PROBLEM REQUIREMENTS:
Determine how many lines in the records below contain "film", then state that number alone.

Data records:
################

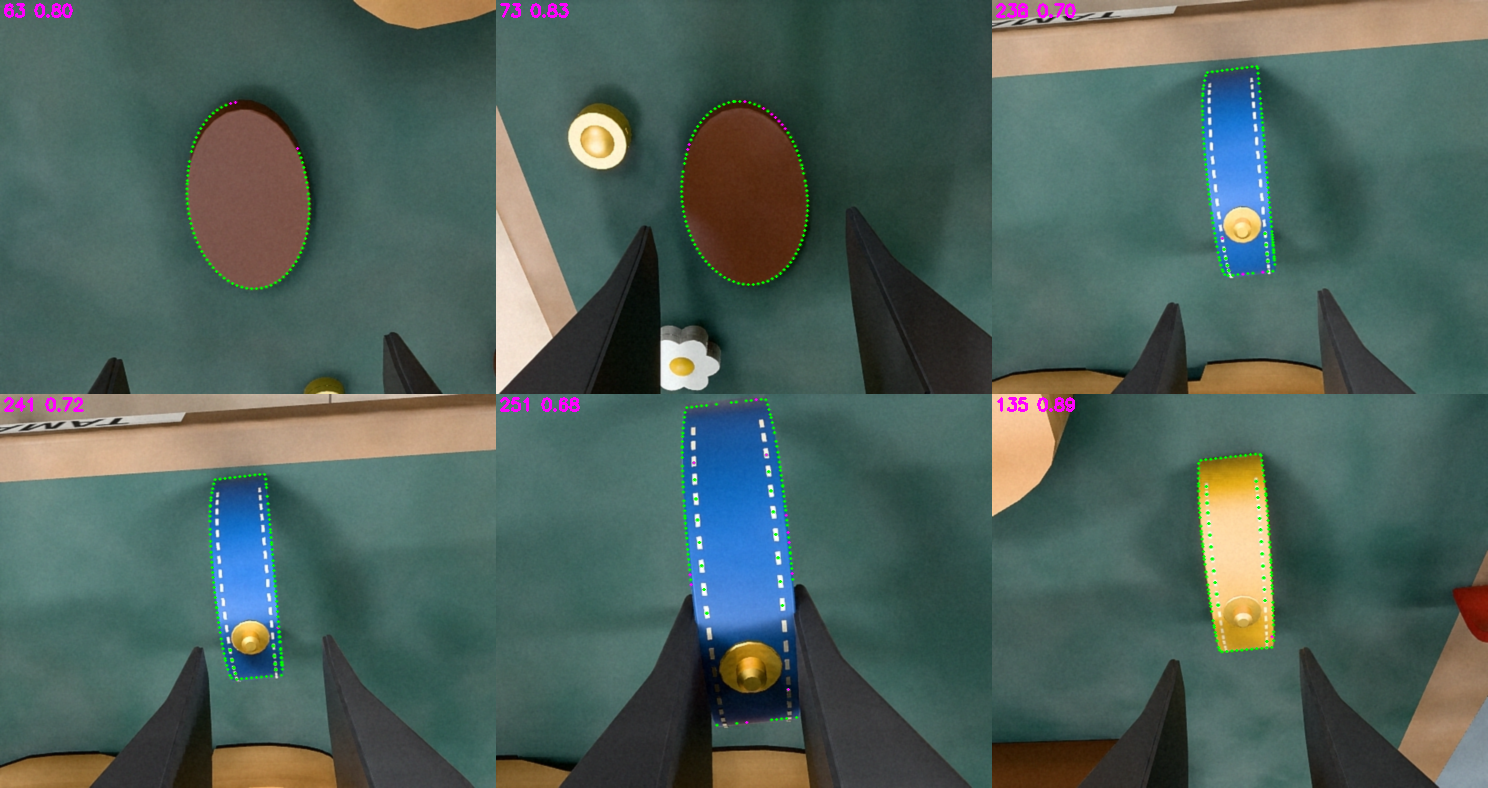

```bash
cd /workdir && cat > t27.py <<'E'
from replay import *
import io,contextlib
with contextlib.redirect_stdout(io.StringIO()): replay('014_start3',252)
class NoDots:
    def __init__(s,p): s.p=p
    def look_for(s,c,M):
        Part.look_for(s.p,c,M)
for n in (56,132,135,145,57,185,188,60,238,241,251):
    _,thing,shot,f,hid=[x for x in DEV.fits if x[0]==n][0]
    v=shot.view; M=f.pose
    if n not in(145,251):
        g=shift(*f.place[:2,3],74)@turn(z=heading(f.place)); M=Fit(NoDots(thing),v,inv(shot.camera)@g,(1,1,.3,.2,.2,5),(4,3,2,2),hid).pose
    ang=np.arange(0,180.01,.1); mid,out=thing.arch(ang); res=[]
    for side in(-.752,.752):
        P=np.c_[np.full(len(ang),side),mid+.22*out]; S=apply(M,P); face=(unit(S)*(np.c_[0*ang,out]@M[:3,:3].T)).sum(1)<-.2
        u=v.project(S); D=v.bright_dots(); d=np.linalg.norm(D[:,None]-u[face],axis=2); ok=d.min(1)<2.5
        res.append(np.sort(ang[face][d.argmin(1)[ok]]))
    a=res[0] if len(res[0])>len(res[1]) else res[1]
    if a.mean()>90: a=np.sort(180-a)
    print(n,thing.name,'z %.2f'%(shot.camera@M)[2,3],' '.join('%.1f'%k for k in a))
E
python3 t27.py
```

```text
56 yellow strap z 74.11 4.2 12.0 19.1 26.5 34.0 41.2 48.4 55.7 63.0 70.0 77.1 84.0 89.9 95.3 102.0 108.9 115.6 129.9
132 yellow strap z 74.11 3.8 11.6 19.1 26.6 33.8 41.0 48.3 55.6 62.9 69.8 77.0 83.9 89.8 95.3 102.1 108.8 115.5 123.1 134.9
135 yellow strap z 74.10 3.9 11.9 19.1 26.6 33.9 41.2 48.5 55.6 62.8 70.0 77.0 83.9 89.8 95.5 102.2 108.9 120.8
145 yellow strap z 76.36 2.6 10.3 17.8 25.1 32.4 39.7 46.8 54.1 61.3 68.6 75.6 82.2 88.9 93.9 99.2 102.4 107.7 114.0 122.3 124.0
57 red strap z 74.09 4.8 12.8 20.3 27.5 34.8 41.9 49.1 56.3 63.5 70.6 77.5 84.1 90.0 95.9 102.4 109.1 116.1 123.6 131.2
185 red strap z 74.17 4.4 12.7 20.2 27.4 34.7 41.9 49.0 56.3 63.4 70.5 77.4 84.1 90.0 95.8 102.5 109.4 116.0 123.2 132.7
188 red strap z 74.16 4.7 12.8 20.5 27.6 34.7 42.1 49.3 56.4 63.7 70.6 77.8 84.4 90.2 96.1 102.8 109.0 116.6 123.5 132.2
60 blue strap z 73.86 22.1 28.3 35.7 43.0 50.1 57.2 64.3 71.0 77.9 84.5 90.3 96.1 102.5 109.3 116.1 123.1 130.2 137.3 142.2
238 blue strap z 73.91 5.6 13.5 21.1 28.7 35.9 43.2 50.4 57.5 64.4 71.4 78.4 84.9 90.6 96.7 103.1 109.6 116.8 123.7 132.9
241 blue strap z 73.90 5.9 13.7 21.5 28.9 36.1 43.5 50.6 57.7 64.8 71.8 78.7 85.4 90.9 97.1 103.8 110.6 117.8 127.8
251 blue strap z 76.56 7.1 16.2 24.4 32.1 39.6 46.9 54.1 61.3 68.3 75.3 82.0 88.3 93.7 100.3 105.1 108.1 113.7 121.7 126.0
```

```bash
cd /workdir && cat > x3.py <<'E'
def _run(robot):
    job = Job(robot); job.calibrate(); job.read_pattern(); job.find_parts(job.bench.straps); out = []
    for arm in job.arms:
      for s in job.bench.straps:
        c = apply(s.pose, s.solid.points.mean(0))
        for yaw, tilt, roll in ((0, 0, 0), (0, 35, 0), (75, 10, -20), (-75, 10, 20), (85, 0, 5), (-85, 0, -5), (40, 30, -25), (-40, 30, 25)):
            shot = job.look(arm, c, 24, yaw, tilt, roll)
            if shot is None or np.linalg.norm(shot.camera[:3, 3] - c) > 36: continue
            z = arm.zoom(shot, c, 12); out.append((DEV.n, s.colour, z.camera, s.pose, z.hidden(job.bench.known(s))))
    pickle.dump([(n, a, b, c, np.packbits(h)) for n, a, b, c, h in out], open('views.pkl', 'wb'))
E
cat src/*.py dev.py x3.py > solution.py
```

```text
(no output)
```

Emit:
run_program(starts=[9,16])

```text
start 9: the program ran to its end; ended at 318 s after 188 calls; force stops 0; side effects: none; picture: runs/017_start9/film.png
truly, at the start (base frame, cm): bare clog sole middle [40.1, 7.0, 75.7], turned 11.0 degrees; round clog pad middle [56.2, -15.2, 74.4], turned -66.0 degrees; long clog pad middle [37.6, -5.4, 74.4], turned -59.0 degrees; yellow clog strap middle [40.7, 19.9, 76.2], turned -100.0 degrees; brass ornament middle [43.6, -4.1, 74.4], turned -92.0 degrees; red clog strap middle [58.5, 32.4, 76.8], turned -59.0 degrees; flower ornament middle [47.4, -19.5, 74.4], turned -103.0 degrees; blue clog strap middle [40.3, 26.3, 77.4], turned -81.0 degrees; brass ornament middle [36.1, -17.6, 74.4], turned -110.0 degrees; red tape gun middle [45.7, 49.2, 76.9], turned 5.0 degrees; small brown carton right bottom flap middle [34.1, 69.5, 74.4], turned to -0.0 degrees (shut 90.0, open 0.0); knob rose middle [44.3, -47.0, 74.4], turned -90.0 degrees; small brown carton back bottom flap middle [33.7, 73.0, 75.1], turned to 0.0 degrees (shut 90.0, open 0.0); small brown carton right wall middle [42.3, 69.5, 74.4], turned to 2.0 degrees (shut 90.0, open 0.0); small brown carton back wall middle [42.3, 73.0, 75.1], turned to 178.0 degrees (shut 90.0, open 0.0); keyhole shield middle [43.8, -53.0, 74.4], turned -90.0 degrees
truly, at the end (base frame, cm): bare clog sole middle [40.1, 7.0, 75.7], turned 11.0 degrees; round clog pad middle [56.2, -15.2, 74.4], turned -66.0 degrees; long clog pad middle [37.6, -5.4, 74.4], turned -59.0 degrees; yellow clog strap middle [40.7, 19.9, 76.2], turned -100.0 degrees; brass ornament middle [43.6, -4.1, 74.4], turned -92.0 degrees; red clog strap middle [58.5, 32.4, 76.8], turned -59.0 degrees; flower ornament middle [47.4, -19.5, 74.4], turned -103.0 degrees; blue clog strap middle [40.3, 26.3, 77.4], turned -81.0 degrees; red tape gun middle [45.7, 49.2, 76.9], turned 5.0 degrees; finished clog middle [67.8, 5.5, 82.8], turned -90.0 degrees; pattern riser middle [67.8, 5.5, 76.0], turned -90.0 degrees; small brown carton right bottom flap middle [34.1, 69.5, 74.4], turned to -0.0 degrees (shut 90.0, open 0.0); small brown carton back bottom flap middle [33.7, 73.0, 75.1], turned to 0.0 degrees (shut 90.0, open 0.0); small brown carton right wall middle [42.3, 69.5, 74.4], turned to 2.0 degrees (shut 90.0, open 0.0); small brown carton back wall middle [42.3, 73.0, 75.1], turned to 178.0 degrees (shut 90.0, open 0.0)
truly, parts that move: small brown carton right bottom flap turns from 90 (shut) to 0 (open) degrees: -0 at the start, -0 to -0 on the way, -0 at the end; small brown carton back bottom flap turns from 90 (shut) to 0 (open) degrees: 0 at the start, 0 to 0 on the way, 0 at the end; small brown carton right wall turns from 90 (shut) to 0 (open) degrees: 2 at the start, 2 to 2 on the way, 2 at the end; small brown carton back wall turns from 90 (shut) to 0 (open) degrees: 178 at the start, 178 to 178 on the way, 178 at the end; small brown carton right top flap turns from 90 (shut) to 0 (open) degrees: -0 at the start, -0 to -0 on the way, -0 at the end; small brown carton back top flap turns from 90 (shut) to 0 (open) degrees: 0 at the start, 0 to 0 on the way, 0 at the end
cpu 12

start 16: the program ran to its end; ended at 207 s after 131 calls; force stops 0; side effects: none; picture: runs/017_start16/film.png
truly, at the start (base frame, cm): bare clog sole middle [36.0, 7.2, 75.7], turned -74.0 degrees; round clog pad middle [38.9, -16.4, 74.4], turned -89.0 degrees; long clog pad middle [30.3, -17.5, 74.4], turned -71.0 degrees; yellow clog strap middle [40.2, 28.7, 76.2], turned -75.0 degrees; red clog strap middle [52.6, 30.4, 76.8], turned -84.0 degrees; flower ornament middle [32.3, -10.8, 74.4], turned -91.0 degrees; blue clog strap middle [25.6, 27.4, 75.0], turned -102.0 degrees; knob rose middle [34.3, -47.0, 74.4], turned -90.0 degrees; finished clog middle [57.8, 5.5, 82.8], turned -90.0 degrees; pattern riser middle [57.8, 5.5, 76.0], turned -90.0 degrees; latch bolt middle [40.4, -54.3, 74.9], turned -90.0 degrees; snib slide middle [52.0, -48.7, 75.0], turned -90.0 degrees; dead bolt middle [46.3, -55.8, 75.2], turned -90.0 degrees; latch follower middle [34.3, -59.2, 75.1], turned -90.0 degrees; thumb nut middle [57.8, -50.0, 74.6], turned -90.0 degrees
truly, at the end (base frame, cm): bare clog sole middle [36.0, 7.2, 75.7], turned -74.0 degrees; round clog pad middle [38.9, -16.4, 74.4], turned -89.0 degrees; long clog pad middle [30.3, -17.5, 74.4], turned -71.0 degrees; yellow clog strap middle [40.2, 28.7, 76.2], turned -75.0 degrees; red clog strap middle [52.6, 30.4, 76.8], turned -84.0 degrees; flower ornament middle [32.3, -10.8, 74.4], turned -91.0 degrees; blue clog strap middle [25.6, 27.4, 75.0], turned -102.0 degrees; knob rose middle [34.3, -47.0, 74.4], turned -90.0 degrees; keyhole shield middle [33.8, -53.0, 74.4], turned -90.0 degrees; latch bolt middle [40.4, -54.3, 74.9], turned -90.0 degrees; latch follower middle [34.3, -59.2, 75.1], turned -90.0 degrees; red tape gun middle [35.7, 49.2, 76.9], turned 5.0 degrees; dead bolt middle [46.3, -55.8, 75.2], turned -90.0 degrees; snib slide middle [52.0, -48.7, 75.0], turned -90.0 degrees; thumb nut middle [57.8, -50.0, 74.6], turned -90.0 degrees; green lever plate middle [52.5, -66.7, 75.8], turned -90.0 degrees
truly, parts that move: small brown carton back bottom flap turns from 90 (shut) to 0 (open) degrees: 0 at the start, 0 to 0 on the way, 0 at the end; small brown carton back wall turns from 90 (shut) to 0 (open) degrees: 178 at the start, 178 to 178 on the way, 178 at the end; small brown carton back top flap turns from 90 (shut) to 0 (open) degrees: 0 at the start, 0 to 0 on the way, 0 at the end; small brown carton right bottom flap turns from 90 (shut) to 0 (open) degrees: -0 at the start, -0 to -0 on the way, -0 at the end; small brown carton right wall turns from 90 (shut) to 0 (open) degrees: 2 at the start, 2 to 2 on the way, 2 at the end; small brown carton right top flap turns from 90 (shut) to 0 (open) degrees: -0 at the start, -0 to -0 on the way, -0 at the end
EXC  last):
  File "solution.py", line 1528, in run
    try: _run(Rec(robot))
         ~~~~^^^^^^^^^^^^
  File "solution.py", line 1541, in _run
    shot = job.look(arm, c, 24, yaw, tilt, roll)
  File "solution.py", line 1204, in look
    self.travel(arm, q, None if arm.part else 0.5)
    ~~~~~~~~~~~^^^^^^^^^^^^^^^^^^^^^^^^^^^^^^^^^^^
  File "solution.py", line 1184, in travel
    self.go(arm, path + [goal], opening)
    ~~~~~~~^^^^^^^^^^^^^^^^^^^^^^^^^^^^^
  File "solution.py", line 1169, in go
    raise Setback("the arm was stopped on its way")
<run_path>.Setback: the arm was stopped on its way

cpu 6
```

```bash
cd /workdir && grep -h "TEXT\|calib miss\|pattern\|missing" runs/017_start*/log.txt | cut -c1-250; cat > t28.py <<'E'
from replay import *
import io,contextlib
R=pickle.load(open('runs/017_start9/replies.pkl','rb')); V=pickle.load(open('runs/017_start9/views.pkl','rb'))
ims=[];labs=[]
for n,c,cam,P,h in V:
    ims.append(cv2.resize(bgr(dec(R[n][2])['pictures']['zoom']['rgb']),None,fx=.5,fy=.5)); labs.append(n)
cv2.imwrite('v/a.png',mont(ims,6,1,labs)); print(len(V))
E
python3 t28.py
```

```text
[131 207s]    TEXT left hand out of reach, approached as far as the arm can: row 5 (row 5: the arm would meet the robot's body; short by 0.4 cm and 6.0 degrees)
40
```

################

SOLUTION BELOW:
2